Dielectric constant of 0.6ZrO2–0.4(Zn1/3Nb2/3)O2–xSnO2–yTiO2 ceramics sintered at different temperatures
Figure 6 demonstrates the Q × f value of 0.6ZrO2–0.4(Zn1/3Nb2/3)O2–xSnO2–yTiO2 ceramics as a function of sintering temperature. The Q × f value of 0.6ZrO2–0.4(Zn1/3Nb2/3)O2–xSnO2–yTiO2 ceramics increased from 40,000 to 47,500 GHz as the content of Sn increased from 0.1 to 0.4.
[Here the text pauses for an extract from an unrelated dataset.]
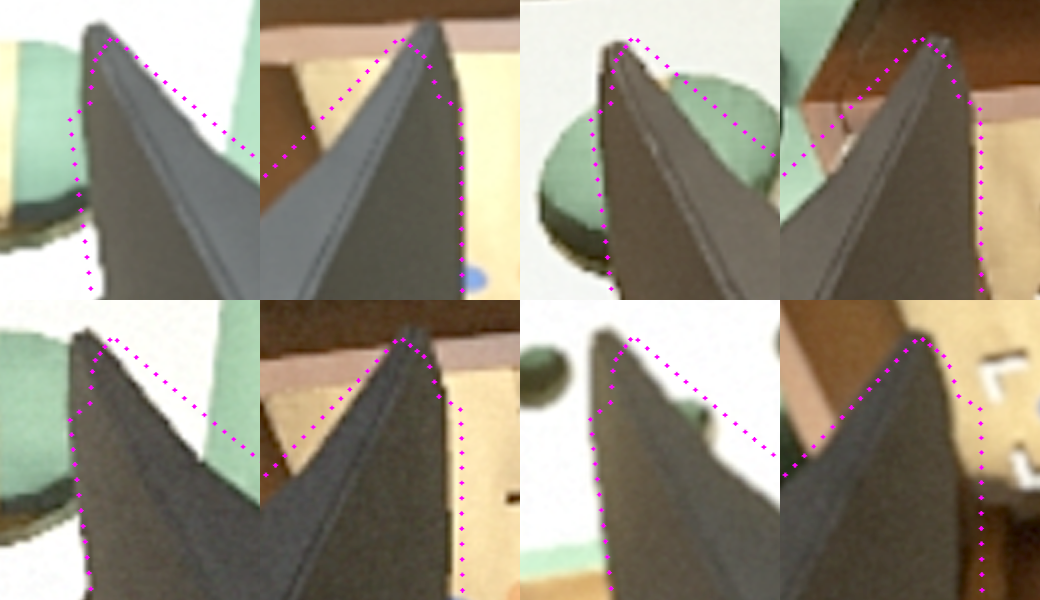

Q × f of 0.6ZrO2–0.4(Zn1/3Nb2/3)O2–xSnO2–yTiO2 ceramics sintered at different temperatures for 3 h
The microwave dielectric loss is supposed to be affected by a combination of second phases, microstructural defects, specimen density, impurities and lattice defects [22, 23]. In our study, no additives were used and no microstructural defects e.g. voids and microcracks were observed by SEM. So the dielectric properties of samples primarily result from specimen density and lattice defects. Considering that the hybridization of the oxygen p states with d states of Zr4+ and Ti4+ might occur, it could be concluded that contribution to microwave dielectric constant from ionic displacement polarization of Zr4+ and Ti4+ was stronger than that of Sn4+ and oscillation of Zr4+ and Ti4+ was stronger than that of Sn4+ in the same structure and the same atomic position [17]. In addition, Sn substitution for Zr or Ti was clearly effective in suppressing the driving force for the long-range cation-ordering reaction [17]. It is well known that the Q × f value of the high temperature disordered ZrTiO4 phase was higher than that of low temperature ordered phase [4, 19]. Hence, it is not hard to understand the substitution of Sn4+ increased the Q × f value of 0.6ZrO2–0.4(Zn1/3Nb2/3)O2–xSnO2–yTiO2 ceramics. The τ f of 0.6ZrO2–0.4(Zn1/3Nb2/3)O2–xSnO2–yTiO2 ceramics are presented in Fig. 7. In general, the τ f value is in response to changes in phase composition and structure of the ceramics. As the content of Sn increased from 0.10 to 0.40, the τ f shifted slightly from +4.8 to −39.1 ppm/°C. It could be attributed to the octahedral distortion [24, 25]. Which could be confirmed by the changes of the tetragonality ratio c/a shown in Table 1, to some extent.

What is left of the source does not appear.